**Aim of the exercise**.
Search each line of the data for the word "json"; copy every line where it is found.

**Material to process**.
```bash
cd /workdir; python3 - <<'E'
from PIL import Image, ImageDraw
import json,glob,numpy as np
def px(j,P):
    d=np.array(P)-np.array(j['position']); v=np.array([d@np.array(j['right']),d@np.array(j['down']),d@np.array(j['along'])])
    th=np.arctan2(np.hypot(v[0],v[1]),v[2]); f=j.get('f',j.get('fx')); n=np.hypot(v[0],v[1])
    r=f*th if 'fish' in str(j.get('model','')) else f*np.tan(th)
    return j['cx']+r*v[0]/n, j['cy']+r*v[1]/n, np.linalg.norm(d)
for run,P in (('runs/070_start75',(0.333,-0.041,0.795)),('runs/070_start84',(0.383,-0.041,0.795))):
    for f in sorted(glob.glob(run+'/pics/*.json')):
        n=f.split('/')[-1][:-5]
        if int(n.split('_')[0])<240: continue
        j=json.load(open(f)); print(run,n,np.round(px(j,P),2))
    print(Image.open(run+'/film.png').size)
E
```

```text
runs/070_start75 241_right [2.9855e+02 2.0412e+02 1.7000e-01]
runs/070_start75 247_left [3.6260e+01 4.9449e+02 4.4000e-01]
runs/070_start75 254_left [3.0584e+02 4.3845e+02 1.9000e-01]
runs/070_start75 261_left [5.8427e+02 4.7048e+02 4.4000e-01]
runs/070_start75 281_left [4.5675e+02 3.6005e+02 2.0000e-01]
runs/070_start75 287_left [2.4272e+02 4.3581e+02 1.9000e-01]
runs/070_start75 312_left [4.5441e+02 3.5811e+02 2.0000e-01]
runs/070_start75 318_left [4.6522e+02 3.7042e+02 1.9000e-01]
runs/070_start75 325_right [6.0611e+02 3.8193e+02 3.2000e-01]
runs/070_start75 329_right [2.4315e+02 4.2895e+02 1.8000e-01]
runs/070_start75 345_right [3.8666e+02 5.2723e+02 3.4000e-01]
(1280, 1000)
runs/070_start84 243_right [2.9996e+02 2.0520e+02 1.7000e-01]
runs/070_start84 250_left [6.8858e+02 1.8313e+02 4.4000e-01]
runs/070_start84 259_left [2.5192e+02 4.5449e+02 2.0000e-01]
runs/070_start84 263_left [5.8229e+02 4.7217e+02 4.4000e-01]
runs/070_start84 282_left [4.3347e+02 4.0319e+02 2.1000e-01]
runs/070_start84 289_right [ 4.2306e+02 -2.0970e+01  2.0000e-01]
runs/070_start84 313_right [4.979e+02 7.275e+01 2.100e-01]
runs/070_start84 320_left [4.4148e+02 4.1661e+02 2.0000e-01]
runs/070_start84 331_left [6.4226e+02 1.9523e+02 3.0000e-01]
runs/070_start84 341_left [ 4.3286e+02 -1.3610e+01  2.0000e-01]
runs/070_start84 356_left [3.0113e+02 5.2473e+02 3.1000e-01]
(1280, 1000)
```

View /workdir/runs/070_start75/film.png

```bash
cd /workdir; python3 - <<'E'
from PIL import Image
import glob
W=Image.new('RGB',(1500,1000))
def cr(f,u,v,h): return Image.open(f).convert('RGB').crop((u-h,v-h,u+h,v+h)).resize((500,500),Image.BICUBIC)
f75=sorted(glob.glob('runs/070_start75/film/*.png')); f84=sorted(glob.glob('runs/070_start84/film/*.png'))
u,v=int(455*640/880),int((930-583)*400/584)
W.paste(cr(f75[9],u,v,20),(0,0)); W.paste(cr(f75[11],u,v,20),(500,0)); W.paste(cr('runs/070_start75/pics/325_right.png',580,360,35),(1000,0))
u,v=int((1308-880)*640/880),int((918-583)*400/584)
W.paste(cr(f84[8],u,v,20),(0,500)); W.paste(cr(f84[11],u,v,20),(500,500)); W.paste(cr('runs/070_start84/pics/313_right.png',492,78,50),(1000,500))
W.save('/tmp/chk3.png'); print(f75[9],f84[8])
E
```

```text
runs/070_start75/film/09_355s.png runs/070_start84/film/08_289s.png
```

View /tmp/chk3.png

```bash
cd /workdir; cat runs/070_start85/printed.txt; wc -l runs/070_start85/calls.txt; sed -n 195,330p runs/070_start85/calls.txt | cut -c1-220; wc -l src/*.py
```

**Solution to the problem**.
import json,glob,numpy as np
    for f in sorted(glob.glob(run+'/pics/*.json')):
        j=json.load(open(f)); print(run,n,np.round(px(j,P),2))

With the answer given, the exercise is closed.